Mato Grosso
Governo de MT anuncia mais recursos para construir escolas, pontes e asfalto em Peixoto de Azevedo

A comitiva do Governo de Mato Grosso, liderada pelo governador Mauro Mendes, cumpriu a última agenda do dia no município de Peixoto de Azevedo, nesta terça-feira (24.3), com o anúncio de um pacote de novos investimentos no valor de R$ 45 milhões.
“Muita coisa melhorou no Estado nesses últimos sete anos e tudo se deve a um conjunto de servidores públicos que fizeram corretamente o seu papel. O governo vai continuar melhorando os próximos equipamentos públicos. No final do dia, o que importa não é apenas um local novo, mas fornecer serviços de melhor qualidade para a população”, afirmou o governador Mauro Mendes, acompanhado da primeira-dama Virginia Mendes.

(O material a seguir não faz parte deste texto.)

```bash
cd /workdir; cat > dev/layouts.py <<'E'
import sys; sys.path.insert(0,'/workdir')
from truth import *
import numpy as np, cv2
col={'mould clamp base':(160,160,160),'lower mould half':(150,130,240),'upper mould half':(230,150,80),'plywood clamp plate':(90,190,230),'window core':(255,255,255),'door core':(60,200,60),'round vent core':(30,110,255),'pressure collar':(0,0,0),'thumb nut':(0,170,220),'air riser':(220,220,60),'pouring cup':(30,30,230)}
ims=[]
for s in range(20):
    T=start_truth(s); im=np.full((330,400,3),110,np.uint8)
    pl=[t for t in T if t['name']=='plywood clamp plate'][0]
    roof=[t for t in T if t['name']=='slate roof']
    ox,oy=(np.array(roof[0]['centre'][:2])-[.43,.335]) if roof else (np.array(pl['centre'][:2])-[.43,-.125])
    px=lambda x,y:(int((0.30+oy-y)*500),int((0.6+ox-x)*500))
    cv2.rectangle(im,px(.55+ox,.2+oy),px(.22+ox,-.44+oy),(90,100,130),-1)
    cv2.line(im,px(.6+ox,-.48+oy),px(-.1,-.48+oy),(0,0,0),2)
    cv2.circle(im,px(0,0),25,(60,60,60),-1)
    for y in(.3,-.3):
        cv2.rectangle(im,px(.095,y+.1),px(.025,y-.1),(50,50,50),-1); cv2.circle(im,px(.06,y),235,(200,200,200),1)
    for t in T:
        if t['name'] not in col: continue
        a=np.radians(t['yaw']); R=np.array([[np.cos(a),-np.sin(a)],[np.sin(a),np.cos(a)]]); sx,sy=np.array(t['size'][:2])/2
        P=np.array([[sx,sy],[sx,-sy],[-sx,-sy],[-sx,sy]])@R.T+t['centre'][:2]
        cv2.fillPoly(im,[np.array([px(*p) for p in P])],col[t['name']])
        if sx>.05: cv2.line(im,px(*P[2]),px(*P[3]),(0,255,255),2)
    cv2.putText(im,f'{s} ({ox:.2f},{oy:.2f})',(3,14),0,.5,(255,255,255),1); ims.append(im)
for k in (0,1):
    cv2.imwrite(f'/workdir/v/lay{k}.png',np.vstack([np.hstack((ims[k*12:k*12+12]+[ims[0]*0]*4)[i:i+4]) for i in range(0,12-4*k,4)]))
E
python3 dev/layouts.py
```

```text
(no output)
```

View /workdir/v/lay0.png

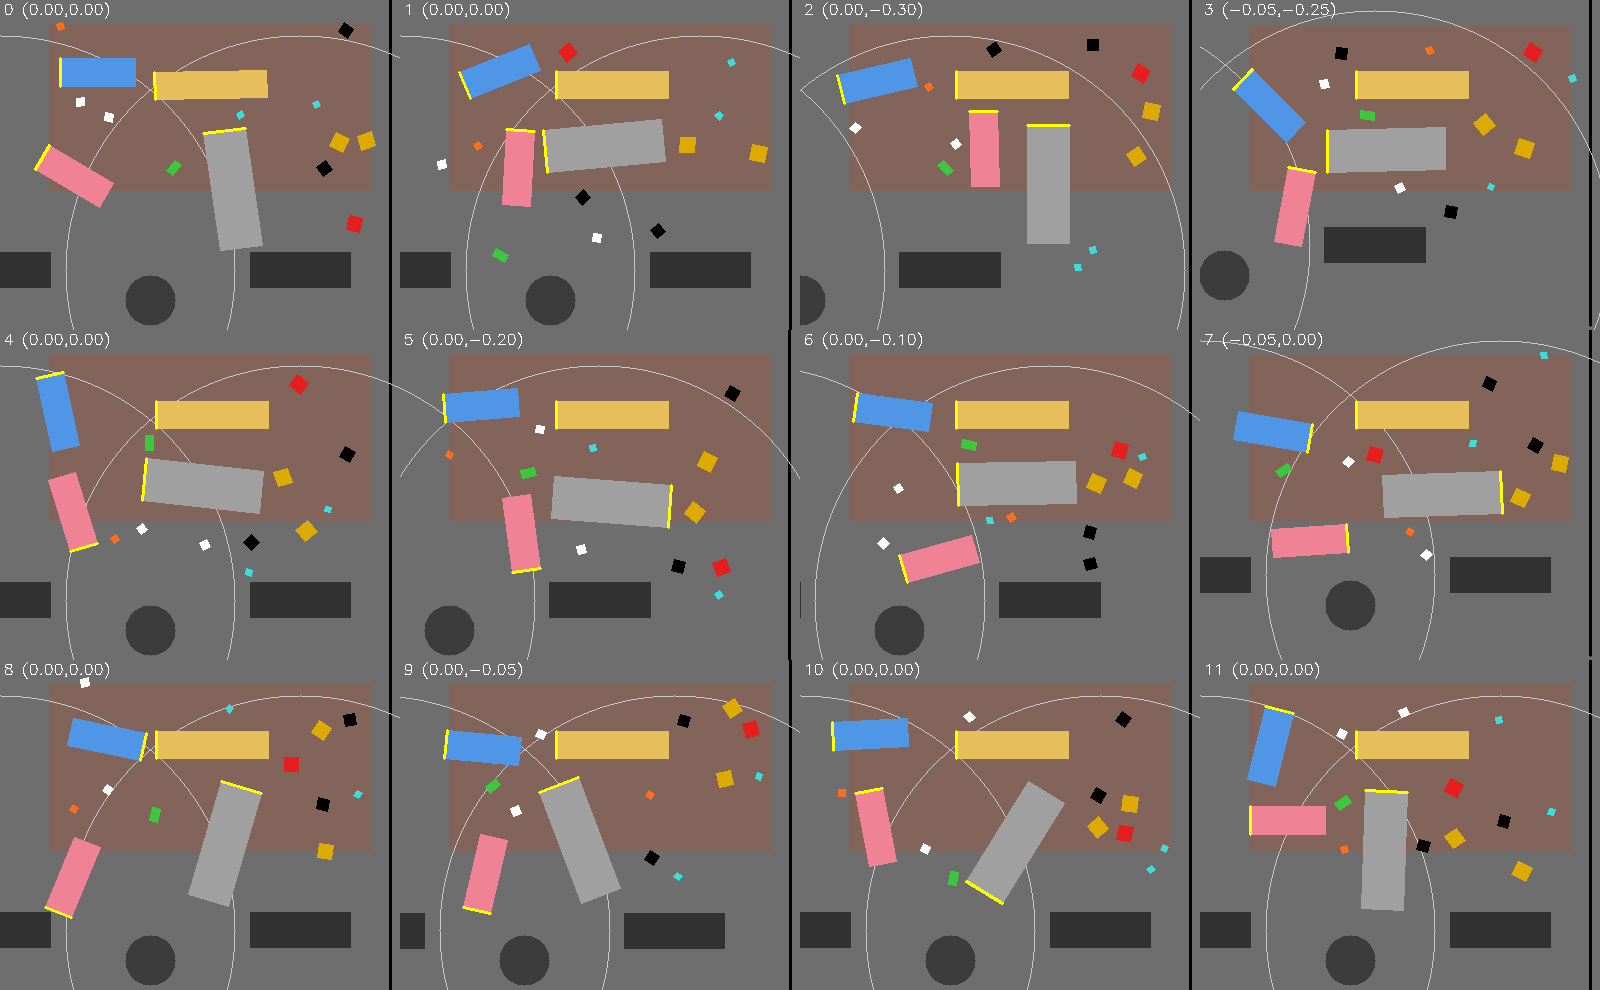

O prefeito de Peixoto de Azevedo, Nilmar Nunes, conhecido como Paulistinha, apontou que os recursos vão levar mais desenvolvimento para a cidade. “Os investimentos anunciados representam um avanço importante na infraestrutura e nos serviços públicos do município, fortalecendo áreas estratégicas e promovendo mais qualidade de vida à população. Essa parceria com o Governo do Estado é fundamental para garantir o desenvolvimento sustentável da nossa cidade”, disse.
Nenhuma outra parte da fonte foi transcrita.